Minimizing and managing waste is important not only because waste pollutes the environment as whole but also because it has huge implications on one’s health. It is therefore imperative that waste is rightly managed.
In the recent times, organizations and other social enterprises are coming up to spread awareness about managing waste. While this is a good step towards helping sustain the environment, what is more important is to cut down on the waste generated to begin with.
An old saying goes, “Prevention is better than cure”. Likewise, I believe that our focus now should be more on ensuring that the waste generated is as minimal as possible. And this can be achieved if and only if each person takes responsibility for their actions. The sense of belongingness to planet earth must be instilled in every individual so that people will begin to think twice before buying/using something that is harmful to the environment.
Before each of us purchase something, we need to ask ourselves, “Am I going to be contributing to the harmful, toxic waste?” If the answer is yes, one needs to think about whether they really need the product or not. This sheer questioning and awareness can do miracles in terms of cleaning up the environment. When the waste that we generate reduces, time, money, energy and other resources that we put into managing will reduce. These saved resources can be channelled in other directions and for other purposes.
The next issue that needs to be dealt with is the management of the already existing waste. According to the United Nations report, we dump 2.12 million tons of waste every year. If you are having trouble imagining this number, if all of this waste is put on trucks, they could go around the world 24 times. One main reason for this is the fact that 99% of the products that we purchase are thrown away within 6 months.

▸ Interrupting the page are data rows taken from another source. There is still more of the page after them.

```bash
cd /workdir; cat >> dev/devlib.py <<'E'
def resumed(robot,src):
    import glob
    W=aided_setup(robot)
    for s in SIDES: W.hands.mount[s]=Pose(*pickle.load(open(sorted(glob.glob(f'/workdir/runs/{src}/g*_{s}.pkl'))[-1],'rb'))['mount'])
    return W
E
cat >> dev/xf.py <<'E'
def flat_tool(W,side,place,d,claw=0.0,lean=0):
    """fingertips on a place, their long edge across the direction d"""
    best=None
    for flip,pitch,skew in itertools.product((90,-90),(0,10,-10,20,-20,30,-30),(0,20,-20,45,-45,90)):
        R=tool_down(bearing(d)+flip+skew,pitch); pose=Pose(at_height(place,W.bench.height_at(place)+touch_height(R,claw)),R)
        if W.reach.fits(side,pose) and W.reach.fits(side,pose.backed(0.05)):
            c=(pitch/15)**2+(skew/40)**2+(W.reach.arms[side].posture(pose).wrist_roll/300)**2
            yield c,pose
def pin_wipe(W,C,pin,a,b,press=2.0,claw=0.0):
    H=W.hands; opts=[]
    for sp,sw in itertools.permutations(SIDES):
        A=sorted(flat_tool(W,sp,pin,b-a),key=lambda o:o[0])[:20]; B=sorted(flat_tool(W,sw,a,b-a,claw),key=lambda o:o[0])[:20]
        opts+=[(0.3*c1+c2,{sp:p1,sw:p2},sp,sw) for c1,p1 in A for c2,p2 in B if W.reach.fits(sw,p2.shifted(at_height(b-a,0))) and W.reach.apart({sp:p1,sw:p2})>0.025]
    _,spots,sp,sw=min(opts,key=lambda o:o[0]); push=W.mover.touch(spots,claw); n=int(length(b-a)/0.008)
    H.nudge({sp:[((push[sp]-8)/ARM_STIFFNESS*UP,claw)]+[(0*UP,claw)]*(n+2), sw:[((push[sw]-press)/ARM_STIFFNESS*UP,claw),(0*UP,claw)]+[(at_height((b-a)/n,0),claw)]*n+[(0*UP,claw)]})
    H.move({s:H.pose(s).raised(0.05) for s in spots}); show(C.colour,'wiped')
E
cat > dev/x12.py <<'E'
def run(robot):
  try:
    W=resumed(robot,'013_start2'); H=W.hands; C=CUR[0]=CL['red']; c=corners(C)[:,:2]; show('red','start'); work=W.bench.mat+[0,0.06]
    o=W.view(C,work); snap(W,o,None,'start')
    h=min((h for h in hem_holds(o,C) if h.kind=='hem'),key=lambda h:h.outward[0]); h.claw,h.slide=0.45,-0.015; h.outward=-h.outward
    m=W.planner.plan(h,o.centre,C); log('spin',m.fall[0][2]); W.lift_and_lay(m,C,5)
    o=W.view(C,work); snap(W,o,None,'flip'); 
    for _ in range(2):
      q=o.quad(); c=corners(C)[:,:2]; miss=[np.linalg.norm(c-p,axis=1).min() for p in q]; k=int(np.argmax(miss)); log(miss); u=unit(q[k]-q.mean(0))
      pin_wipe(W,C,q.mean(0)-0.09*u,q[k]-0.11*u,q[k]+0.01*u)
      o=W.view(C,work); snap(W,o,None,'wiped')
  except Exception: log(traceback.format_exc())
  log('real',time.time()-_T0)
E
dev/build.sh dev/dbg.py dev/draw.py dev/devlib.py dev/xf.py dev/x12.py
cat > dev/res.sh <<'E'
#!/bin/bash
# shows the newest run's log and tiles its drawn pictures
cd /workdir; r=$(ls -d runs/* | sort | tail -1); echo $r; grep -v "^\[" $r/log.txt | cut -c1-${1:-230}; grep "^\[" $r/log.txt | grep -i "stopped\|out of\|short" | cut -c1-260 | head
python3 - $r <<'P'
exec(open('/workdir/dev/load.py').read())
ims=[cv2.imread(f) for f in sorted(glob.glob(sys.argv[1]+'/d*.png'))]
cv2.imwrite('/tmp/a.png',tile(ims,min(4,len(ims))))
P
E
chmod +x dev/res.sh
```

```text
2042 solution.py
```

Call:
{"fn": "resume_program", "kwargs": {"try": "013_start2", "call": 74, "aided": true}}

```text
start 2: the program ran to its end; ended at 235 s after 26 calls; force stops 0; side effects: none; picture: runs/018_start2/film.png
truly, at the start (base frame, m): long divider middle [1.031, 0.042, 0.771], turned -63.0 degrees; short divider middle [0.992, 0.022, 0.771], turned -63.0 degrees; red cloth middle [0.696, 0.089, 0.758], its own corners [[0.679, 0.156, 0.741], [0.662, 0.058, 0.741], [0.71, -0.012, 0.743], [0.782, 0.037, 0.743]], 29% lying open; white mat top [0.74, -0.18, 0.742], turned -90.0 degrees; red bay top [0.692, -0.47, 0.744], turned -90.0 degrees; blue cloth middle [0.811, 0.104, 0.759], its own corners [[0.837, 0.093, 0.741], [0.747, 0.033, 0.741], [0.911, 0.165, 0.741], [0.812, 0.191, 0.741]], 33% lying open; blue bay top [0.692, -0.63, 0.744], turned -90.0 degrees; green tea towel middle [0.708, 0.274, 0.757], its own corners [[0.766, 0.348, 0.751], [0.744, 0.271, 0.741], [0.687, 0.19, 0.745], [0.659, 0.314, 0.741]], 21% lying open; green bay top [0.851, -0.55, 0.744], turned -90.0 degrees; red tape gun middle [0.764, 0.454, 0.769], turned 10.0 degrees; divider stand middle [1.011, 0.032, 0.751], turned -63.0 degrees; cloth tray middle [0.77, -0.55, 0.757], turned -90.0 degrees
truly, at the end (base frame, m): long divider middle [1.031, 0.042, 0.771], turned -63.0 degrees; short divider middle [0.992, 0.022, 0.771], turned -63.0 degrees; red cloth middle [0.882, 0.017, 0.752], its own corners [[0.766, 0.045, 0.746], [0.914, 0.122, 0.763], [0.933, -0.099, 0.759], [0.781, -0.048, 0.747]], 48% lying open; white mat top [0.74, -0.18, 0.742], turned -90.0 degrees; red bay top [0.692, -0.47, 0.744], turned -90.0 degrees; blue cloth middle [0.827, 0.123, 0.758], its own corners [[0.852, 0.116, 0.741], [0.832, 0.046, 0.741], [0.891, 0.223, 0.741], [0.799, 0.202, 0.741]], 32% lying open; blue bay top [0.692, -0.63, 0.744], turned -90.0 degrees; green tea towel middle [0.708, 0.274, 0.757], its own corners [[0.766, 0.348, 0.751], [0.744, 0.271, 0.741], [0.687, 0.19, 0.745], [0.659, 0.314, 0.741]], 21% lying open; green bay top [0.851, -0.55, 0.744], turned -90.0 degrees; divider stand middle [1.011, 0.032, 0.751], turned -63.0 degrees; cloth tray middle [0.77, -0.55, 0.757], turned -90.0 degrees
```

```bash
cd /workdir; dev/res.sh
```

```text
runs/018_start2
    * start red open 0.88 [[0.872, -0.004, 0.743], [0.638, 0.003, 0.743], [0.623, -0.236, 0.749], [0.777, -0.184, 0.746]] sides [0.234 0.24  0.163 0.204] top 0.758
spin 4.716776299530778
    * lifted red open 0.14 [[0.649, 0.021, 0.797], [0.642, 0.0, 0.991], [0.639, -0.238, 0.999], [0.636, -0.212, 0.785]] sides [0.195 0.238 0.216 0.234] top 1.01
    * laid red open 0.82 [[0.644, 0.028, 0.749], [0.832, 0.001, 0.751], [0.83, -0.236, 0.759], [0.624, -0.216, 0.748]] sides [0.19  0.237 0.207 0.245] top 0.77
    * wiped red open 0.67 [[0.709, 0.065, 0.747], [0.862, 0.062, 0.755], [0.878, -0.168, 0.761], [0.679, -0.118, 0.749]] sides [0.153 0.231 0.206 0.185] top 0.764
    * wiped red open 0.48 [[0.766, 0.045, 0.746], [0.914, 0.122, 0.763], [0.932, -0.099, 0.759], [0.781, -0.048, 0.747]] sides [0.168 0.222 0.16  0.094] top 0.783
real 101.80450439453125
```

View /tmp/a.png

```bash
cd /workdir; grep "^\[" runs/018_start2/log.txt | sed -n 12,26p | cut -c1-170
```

To make matters worse, not all the waste that is generated can be recycled. A majority of people are not even aware of the journey of their products after they throw them in the bin. Here is a list of items that can and that cannot be recycled.
If recycling is not a solution for all the waste that is generated, then what is?
There is a wide spread misconception that using incinerators to burn waste results in the release of harmful gages, thus causing pollution. However, this is not ALWAYS the case. It depends on the nature of waste combusted and the design of the incinerator as well. Moreover, the ashes generated from burning the waste can often be used to facilitate hydroponic solutions.
Therefore incineration of waste can be done as long as it does not negatively affect the environment. It is however important that this process is carried out in the outskirts of a city where people are not living.
Organizations trying to create change:
SAAHAS is a Non Governmental Organization working towards effectively managing waste in such a way that it becomes a resource that can be used for numerous productive purposes. Their main focus is on sustainable waste management, bringing about sensitization and behavioral change, consultancy and research to come up with new and innovative techniques of waste management and building reverse logistics networks.
They conduct frequent awareness programs where volunteers go from one household to another to spread the word about waste management.
In fact, I was a part of the E-Waste campaign (bE-Responsible) that they organized (along with Ensyde) to spread awareness about the disposal of E-Waste.
One take away from this is that most people are not aware of the harmful effects of electronic waste and therefore they don’t dispose it off in the right manner. Therefore, it is important that more awareness is created and that drop boxes are installed in public places for people to come and drop their E-Waste. Once the waste is collected, formal recycling and disposal can be done.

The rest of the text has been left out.